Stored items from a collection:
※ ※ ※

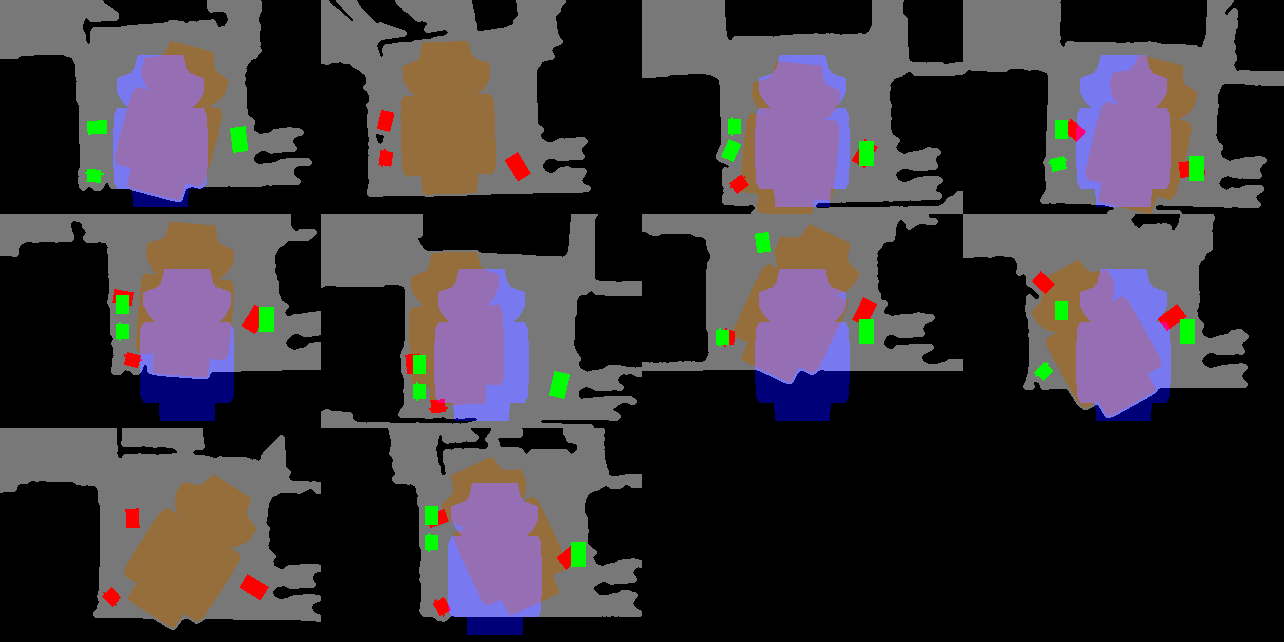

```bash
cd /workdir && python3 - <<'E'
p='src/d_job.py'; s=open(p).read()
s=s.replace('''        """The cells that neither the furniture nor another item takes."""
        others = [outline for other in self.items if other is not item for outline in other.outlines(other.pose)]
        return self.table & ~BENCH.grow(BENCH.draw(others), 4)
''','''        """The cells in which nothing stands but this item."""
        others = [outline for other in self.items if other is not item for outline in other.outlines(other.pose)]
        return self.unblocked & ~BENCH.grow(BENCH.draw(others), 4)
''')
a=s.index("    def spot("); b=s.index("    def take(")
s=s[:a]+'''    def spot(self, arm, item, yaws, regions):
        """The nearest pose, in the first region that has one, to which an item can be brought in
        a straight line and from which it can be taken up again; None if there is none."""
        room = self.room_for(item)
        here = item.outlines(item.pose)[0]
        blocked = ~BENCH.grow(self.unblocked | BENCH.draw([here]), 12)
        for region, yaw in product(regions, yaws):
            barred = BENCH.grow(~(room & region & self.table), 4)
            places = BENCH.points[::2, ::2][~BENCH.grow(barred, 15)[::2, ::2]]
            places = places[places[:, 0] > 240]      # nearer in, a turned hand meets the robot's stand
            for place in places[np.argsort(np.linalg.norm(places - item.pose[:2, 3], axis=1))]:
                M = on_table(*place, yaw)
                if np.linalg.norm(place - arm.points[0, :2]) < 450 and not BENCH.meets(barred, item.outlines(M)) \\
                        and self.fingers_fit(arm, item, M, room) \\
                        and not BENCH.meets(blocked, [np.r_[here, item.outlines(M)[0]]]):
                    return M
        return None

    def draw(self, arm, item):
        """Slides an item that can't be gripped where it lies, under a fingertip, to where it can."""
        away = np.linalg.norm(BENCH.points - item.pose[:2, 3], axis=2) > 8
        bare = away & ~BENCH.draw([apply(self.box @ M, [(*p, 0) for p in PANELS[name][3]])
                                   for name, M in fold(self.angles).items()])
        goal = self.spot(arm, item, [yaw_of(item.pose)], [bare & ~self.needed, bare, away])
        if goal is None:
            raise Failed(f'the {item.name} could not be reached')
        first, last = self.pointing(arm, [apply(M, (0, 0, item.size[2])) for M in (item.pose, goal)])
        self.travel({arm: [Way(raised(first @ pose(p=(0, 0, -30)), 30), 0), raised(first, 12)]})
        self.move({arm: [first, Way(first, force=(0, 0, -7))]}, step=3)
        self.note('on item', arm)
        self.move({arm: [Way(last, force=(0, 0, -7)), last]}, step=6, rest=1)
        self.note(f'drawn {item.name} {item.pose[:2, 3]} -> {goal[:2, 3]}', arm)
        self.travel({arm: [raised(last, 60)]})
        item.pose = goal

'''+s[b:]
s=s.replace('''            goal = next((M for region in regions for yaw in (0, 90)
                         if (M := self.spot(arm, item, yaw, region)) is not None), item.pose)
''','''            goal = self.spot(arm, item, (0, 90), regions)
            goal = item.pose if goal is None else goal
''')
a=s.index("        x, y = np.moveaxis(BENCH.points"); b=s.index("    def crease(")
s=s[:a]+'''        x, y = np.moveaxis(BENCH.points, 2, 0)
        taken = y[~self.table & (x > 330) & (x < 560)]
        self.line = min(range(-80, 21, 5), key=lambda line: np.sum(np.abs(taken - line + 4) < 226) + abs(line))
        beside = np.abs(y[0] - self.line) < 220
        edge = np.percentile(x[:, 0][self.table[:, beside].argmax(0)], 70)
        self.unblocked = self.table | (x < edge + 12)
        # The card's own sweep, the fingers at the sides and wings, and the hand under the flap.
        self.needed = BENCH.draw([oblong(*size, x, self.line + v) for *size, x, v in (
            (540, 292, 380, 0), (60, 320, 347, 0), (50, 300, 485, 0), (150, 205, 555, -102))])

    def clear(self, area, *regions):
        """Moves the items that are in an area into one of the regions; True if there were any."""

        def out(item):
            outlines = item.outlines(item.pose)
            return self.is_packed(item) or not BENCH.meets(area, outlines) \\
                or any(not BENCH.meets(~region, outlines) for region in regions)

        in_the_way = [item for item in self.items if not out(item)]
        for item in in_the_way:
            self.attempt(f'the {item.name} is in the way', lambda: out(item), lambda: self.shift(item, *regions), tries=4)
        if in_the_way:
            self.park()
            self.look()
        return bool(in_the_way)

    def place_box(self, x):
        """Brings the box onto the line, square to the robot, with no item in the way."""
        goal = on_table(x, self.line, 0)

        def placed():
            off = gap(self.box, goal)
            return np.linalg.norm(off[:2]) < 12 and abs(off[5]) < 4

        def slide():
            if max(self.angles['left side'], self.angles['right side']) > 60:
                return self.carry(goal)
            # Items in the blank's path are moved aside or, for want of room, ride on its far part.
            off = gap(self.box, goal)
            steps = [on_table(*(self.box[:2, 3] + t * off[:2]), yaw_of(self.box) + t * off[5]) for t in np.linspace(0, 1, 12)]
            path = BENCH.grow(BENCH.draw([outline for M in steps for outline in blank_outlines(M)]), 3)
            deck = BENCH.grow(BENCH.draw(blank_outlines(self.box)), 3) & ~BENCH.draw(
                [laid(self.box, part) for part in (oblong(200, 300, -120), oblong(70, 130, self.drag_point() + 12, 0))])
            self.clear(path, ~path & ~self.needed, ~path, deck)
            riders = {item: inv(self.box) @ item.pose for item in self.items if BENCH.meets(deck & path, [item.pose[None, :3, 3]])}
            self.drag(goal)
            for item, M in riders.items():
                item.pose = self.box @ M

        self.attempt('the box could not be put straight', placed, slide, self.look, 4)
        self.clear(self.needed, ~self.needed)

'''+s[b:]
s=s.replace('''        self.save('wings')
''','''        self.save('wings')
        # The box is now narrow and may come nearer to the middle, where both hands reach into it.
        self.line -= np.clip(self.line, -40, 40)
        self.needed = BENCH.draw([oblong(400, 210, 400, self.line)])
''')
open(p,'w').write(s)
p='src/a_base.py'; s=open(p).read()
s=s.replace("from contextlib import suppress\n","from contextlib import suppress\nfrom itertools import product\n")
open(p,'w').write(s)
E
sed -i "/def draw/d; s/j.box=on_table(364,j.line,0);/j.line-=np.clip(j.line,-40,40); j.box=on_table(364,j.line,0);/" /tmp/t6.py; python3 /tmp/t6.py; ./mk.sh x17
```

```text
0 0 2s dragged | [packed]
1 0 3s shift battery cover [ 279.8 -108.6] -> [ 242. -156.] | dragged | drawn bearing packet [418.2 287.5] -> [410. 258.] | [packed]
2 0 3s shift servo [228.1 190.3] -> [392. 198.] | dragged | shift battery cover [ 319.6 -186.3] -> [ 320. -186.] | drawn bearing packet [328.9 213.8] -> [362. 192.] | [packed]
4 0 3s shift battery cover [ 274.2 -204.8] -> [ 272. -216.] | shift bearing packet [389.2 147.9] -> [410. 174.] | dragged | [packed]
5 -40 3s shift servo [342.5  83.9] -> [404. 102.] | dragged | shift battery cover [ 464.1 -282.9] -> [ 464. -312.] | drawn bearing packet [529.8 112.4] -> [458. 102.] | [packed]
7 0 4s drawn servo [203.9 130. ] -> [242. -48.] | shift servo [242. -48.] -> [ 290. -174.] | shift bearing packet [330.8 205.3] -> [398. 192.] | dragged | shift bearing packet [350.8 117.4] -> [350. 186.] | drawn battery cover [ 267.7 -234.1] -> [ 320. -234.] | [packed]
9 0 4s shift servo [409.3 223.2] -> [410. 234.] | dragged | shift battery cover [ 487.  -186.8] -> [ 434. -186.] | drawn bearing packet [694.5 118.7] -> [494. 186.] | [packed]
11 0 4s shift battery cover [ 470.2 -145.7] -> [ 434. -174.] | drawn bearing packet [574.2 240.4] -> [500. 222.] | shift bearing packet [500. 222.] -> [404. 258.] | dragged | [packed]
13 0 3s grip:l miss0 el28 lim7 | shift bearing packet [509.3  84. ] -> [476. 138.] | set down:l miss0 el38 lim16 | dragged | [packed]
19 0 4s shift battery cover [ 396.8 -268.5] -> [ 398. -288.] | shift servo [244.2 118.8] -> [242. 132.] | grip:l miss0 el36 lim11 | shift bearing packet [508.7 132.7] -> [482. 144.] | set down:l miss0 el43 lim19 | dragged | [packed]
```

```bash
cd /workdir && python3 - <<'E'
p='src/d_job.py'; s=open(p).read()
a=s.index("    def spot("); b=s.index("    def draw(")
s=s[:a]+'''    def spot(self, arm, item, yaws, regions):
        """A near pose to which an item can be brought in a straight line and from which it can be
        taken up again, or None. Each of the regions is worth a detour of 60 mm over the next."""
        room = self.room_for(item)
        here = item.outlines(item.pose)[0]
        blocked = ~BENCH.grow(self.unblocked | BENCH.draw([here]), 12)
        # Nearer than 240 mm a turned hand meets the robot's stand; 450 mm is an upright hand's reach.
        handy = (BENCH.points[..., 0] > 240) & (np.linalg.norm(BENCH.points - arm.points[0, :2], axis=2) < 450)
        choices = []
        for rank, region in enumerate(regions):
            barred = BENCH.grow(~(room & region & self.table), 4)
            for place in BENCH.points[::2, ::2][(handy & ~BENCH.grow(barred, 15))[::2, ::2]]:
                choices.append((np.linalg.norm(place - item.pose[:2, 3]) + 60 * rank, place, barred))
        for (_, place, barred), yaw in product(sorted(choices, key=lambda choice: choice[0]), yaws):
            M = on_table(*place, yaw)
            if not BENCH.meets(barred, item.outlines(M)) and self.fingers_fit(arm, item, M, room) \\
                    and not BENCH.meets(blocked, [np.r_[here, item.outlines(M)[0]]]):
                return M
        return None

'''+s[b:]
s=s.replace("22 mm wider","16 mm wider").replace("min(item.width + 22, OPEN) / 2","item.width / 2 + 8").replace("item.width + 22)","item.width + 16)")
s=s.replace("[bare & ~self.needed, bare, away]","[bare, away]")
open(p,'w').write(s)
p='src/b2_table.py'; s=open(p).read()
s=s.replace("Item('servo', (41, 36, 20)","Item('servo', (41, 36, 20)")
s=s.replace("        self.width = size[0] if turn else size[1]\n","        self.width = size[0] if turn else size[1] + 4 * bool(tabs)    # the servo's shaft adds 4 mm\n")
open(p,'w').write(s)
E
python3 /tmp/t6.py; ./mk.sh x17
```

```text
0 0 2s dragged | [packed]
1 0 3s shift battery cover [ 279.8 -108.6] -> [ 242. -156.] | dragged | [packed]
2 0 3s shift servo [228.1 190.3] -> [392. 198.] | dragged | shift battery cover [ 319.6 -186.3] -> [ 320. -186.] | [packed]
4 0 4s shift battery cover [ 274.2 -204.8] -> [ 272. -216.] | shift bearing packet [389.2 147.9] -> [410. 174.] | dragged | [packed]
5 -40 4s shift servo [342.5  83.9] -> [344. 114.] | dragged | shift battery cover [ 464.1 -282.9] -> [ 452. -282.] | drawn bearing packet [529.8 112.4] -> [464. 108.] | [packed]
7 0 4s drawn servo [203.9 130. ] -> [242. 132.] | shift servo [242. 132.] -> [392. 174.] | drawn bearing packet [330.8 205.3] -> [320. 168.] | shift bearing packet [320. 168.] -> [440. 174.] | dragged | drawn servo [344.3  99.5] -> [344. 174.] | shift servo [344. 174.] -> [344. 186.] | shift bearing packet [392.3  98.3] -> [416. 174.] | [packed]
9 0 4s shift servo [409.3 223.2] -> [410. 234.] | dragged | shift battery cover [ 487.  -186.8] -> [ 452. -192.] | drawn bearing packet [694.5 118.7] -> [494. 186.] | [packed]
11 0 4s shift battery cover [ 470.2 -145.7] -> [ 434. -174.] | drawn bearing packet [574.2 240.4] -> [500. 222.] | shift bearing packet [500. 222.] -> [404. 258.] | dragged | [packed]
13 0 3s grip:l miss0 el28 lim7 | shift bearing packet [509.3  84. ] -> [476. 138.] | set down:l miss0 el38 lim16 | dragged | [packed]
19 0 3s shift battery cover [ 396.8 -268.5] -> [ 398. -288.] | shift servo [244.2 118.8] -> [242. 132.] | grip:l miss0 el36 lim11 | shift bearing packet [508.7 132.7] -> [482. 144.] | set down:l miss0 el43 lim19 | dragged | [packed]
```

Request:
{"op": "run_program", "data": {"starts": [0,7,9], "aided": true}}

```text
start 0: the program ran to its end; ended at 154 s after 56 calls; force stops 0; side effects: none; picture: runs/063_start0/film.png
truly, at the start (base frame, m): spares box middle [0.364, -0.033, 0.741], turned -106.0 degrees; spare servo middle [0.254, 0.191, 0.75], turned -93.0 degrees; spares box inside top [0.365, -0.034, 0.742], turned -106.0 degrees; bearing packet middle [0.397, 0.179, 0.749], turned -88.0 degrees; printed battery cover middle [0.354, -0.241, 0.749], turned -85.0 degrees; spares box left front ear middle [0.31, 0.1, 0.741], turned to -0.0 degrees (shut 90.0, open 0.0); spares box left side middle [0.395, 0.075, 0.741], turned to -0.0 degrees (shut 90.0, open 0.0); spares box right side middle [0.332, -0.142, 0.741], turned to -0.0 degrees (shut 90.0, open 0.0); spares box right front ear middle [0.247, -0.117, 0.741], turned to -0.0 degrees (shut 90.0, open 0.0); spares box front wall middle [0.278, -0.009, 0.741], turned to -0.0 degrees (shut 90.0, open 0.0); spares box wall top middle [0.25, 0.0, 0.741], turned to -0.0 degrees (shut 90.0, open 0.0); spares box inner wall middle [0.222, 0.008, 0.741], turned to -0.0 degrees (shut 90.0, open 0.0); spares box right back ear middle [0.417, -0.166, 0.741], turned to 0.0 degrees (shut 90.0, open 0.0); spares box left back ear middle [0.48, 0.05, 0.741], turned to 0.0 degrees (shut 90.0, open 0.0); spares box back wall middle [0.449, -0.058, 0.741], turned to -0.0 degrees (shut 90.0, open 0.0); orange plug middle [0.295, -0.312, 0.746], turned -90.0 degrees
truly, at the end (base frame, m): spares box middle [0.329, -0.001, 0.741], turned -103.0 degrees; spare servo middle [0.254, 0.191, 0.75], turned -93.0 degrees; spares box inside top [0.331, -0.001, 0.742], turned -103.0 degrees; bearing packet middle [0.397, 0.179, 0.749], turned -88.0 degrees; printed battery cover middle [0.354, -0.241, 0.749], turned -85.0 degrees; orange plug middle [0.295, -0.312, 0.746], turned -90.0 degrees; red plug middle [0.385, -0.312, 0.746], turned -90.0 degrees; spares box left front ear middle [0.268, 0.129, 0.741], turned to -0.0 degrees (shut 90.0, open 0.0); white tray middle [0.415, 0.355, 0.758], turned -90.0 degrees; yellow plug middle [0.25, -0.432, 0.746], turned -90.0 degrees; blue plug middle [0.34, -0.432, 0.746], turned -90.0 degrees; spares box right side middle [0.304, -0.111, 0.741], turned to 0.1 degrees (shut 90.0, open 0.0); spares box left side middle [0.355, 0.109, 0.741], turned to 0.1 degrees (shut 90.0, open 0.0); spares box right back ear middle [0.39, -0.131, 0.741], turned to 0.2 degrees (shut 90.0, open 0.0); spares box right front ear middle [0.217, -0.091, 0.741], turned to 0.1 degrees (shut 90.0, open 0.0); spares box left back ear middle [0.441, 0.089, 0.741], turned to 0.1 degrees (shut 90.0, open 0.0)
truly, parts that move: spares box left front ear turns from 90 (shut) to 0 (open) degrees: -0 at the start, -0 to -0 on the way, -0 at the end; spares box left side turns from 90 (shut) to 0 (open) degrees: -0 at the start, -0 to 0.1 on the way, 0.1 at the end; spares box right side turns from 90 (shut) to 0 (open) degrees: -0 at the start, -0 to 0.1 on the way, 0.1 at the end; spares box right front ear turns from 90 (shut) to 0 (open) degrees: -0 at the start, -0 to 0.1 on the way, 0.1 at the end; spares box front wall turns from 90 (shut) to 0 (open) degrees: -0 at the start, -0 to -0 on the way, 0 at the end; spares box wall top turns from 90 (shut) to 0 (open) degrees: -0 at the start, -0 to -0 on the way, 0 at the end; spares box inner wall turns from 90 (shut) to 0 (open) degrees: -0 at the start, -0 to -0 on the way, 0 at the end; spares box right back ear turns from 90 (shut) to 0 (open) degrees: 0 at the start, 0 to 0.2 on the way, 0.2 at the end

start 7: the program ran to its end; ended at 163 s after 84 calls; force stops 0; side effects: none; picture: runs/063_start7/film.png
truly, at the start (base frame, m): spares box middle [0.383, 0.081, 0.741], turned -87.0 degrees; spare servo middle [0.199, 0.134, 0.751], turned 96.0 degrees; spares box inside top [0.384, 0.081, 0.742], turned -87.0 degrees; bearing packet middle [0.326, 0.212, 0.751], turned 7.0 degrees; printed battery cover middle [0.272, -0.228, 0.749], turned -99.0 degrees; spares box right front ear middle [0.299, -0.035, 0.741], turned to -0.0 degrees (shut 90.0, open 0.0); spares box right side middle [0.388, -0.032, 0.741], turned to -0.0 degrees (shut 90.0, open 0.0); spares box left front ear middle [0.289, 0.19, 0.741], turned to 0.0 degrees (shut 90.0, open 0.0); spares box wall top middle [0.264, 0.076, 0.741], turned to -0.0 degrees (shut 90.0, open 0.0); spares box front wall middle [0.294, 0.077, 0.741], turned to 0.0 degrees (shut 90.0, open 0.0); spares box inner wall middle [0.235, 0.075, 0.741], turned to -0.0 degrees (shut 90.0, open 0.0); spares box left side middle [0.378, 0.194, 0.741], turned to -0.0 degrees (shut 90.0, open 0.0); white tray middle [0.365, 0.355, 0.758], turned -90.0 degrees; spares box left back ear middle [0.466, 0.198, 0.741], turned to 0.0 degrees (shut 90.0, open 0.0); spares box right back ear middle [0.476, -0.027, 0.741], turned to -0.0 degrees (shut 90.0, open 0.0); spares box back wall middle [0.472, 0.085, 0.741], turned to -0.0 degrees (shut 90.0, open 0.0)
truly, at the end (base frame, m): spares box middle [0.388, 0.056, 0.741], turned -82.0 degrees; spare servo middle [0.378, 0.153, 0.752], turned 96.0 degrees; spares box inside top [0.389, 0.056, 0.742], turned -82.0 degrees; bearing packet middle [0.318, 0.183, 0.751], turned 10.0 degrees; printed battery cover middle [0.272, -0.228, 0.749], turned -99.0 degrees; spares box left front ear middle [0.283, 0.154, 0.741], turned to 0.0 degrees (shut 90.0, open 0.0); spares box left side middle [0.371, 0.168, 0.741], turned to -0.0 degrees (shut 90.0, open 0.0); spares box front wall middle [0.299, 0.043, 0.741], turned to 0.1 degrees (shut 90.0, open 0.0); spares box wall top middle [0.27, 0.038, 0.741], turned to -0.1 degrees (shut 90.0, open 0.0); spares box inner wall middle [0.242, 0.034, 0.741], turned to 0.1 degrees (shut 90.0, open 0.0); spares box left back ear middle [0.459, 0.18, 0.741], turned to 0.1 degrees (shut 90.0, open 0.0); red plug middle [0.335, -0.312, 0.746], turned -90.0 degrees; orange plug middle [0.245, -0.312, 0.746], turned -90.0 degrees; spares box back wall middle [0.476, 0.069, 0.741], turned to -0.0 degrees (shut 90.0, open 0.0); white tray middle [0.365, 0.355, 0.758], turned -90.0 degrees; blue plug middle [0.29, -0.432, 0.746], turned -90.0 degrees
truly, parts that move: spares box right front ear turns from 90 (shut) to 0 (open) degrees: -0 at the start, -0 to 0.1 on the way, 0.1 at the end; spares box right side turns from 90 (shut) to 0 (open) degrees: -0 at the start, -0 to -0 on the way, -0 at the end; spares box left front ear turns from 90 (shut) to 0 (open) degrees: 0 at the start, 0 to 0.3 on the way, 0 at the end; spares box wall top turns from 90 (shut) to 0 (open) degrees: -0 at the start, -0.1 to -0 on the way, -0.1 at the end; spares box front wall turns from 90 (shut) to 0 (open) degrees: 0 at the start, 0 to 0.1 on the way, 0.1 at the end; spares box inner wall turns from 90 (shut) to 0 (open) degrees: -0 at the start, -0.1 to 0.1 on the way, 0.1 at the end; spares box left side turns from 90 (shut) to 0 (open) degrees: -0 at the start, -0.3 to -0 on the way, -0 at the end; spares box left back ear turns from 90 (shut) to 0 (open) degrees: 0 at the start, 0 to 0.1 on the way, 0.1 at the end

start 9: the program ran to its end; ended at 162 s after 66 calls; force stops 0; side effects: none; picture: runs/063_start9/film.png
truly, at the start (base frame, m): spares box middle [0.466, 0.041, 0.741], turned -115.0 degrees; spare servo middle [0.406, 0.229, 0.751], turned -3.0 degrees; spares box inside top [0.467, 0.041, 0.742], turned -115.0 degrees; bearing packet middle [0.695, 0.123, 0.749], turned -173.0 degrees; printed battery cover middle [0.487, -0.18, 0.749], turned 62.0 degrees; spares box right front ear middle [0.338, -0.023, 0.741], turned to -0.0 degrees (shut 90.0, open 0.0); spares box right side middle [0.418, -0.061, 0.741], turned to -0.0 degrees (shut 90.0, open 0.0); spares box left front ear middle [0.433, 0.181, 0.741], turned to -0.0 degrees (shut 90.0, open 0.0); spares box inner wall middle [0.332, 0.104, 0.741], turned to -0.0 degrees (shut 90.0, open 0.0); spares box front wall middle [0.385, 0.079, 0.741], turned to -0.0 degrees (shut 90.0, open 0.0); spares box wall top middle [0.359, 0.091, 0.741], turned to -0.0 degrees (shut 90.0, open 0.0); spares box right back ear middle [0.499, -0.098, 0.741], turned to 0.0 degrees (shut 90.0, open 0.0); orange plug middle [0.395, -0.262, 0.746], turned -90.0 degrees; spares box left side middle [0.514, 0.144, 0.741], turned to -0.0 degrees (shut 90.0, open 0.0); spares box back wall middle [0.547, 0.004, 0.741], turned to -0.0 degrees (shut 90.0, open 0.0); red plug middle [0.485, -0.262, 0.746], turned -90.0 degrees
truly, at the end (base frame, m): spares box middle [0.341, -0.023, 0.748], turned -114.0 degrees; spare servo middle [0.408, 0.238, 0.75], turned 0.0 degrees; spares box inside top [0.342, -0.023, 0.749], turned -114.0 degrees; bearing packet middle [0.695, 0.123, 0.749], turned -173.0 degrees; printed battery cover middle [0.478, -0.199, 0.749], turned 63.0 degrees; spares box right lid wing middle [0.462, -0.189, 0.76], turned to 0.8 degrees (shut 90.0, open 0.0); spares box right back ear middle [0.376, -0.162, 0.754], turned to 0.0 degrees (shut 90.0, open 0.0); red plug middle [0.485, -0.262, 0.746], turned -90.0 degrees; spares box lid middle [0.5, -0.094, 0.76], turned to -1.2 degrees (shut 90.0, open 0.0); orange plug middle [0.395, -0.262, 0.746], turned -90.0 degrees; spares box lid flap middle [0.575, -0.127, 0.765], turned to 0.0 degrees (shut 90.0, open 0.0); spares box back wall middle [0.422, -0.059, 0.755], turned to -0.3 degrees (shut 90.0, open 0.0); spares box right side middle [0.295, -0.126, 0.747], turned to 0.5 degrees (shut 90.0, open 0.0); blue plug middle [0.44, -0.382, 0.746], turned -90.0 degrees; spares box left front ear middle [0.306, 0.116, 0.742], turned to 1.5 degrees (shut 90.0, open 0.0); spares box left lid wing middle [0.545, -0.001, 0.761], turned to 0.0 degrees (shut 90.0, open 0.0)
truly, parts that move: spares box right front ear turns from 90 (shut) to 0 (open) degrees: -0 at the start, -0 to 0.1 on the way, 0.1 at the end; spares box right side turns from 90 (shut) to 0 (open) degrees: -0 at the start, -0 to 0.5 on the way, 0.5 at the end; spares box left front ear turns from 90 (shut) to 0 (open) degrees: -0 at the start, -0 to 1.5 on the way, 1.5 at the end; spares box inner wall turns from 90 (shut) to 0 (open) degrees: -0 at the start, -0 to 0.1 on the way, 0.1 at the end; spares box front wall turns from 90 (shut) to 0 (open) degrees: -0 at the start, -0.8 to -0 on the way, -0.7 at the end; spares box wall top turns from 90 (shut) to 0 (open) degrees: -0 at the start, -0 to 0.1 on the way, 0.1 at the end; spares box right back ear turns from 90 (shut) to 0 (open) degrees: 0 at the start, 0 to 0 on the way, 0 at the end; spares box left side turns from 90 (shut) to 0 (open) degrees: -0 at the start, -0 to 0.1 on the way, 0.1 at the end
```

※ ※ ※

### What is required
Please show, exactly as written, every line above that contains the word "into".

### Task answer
        """Moves the items that are in an area into one of the regions; True if there were any."""
        # The box is now narrow and may come nearer to the middle, where both hands reach into it.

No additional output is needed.